Is there a list of critical or common signatures to trigger a block? As it is now, it appears that I need to review 47 pages of signatures and decide if blocking is appropriate for each one. I realize that each network has different needs and types of traffic, however, there are signatures that are only triggered for malicious activity. If I can begin by impletementing blocking for the most common security violations, I am then pro-actively protecting my network.

1 Reply 1

marcabal
Cisco Employee
Cisco Employee

A good rule of thumb is to not implement general automatic blocking for a week or two after installation.

The reason is that during this first week or two is when you are going to be tuning your sensor. You will need to either disable signatures that are firing with your normal network traffic or use RecordOfExcludedPattern to prevent the signatures from firing with your Internal Address ranges.

You will want to initially concentrate on the High severity alarms.

Once you have tuned your sensor so any new High severity alarms are legitimate alarms (and not from normal traffic on your network) then move on to the next stage.

You will need to evaluate your network and determine which ipaddresses/networks you want to Never bu shunned. Places these addresses/networks into your NeverShun list when configuring the sensor.

Then start turning on Blocking for some of the High Level alarms (best candidates are the once you've seen firing during the first 2 weeks). I would start with a few signatures at first until you are comfortable with the affect that shunning has on your Pix and network.

You may need to add additional NeverShun addresses/networks at this stage, or increase/decrease the number of shuns active at any one time (configurable on the sensor), or possibly change which devices are being managed or even add more devices to be managed by the sensor.

Then continue adding the shunning action to the other High severity signatures.

Once you have gotten through most or all of the Highs then you can start adding the Medium severity signatures.

NOTE: In case you hadn't realized, the terms shunning and blocking mean the same thing in Cisco IDS. Some interfaces changed from shunning to blocking to be better understood overseas.

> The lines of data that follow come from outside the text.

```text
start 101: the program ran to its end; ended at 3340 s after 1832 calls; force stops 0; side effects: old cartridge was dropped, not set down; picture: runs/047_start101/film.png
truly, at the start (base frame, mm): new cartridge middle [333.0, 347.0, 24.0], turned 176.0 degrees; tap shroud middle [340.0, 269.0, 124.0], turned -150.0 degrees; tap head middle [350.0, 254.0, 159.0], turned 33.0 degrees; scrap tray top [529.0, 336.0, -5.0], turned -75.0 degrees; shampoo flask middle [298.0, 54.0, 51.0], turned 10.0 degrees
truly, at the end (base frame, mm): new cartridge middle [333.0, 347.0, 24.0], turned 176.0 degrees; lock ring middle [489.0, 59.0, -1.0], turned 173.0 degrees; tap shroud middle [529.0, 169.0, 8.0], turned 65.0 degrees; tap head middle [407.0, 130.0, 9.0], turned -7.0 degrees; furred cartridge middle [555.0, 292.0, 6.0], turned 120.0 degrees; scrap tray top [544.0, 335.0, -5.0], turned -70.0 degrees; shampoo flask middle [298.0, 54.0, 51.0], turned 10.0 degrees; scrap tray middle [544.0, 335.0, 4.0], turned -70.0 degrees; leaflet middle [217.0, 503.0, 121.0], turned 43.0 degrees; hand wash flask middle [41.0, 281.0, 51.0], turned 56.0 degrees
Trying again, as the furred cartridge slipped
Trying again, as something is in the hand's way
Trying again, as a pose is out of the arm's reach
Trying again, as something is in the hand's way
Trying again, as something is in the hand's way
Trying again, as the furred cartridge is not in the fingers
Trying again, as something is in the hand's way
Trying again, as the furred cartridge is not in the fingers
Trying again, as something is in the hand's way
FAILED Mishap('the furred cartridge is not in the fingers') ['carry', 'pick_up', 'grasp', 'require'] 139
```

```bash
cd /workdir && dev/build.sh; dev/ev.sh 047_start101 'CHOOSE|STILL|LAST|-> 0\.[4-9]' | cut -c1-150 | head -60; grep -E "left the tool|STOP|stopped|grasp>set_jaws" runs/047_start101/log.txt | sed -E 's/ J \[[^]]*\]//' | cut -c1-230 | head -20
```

NOTE2: For most signatures, the shunning will not prevent the attack, but is a way to respond to the attack. The attack is already underway and may even be complete when the sensor alarms, and the shun is executed. This is because the sensor sees the attack packets at the same time that the destination sees the packets. So we are unable to prevent the destination from seeing the packet.

What shunning does do is prevent future attacks from the same source, and prevents the source from continuing the attack. If the attack gained the user root access, the shun prevents the user from doing anything with the root access because the attacker can no longer reach the destination machine. It also helps prevent the same attacker executing attacks against other machines on the same network.